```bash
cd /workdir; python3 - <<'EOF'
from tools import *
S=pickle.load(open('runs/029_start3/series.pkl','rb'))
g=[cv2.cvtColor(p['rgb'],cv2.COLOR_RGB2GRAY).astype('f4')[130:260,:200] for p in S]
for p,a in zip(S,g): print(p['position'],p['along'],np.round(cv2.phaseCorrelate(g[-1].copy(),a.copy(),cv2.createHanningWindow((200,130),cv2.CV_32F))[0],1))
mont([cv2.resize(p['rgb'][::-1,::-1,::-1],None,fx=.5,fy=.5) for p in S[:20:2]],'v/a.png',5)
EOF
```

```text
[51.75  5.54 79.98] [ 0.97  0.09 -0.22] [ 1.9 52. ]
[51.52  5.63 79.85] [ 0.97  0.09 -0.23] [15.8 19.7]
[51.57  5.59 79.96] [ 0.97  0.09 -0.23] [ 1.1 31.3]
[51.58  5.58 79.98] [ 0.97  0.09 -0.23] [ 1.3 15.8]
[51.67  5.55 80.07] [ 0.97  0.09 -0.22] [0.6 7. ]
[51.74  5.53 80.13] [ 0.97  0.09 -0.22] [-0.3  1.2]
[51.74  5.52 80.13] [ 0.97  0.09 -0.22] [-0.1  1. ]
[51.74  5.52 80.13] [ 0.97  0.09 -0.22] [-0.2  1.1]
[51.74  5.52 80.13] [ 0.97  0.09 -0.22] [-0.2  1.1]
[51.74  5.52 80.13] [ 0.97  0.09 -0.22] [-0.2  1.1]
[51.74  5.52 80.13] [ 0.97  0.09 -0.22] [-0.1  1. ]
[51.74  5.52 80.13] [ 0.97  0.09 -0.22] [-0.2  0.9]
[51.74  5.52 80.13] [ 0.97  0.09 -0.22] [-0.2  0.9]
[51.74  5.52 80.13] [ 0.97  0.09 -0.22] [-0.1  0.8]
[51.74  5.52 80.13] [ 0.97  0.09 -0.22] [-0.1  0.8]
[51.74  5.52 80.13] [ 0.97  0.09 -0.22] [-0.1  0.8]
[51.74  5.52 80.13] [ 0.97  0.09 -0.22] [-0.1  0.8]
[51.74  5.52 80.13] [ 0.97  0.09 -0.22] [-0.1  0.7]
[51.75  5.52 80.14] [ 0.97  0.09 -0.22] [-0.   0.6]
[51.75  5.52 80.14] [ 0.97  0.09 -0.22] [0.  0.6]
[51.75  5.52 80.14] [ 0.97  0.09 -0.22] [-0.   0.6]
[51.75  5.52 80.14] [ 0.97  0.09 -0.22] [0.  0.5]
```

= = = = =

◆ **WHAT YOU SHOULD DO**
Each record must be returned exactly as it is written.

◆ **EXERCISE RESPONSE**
```bash
cd /workdir; python3 - <<'EOF'
from tools import *
S=pickle.load(open('runs/029_start3/series.pkl','rb'))
g=[cv2.cvtColor(p['rgb'],cv2.COLOR_RGB2GRAY).astype('f4')[130:260,:200] for p in S]
for p,a in zip(S,g): print(p['position'],p['along'],np.round(cv2.phaseCorrelate(g[-1].copy(),a.copy(),cv2.createHanningWindow((200,130),cv2.CV_32F))[0],1))
mont([cv2.resize(p['rgb'][::-1,::-1,::-1],None,fx=.5,fy=.5) for p in S[:20:2]],'v/a.png',5)
EOF
```

```text
[51.75  5.54 79.98] [ 0.97  0.09 -0.22] [ 1.9 52. ]
[51.52  5.63 79.85] [ 0.97  0.09 -0.23] [15.8 19.7]
[51.57  5.59 79.96] [ 0.97  0.09 -0.23] [ 1.1 31.3]
[51.58  5.58 79.98] [ 0.97  0.09 -0.23] [ 1.3 15.8]
[51.67  5.55 80.07] [ 0.97  0.09 -0.22] [0.6 7. ]
[51.74  5.53 80.13] [ 0.97  0.09 -0.22] [-0.3  1.2]
[51.74  5.52 80.13] [ 0.97  0.09 -0.22] [-0.1  1. ]
[51.74  5.52 80.13] [ 0.97  0.09 -0.22] [-0.2  1.1]
[51.74  5.52 80.13] [ 0.97  0.09 -0.22] [-0.2  1.1]
[51.74  5.52 80.13] [ 0.97  0.09 -0.22] [-0.2  1.1]
[51.74  5.52 80.13] [ 0.97  0.09 -0.22] [-0.1  1. ]
[51.74  5.52 80.13] [ 0.97  0.09 -0.22] [-0.2  0.9]
[51.74  5.52 80.13] [ 0.97  0.09 -0.22] [-0.2  0.9]
[51.74  5.52 80.13] [ 0.97  0.09 -0.22] [-0.1  0.8]
[51.74  5.52 80.13] [ 0.97  0.09 -0.22] [-0.1  0.8]
[51.74  5.52 80.13] [ 0.97  0.09 -0.22] [-0.1  0.8]
[51.74  5.52 80.13] [ 0.97  0.09 -0.22] [-0.1  0.8]
[51.74  5.52 80.13] [ 0.97  0.09 -0.22] [-0.1  0.7]
[51.75  5.52 80.14] [ 0.97  0.09 -0.22] [-0.   0.6]
[51.75  5.52 80.14] [ 0.97  0.09 -0.22] [0.  0.6]
[51.75  5.52 80.14] [ 0.97  0.09 -0.22] [-0.   0.6]
[51.75  5.52 80.14] [ 0.97  0.09 -0.22] [0.  0.5]
```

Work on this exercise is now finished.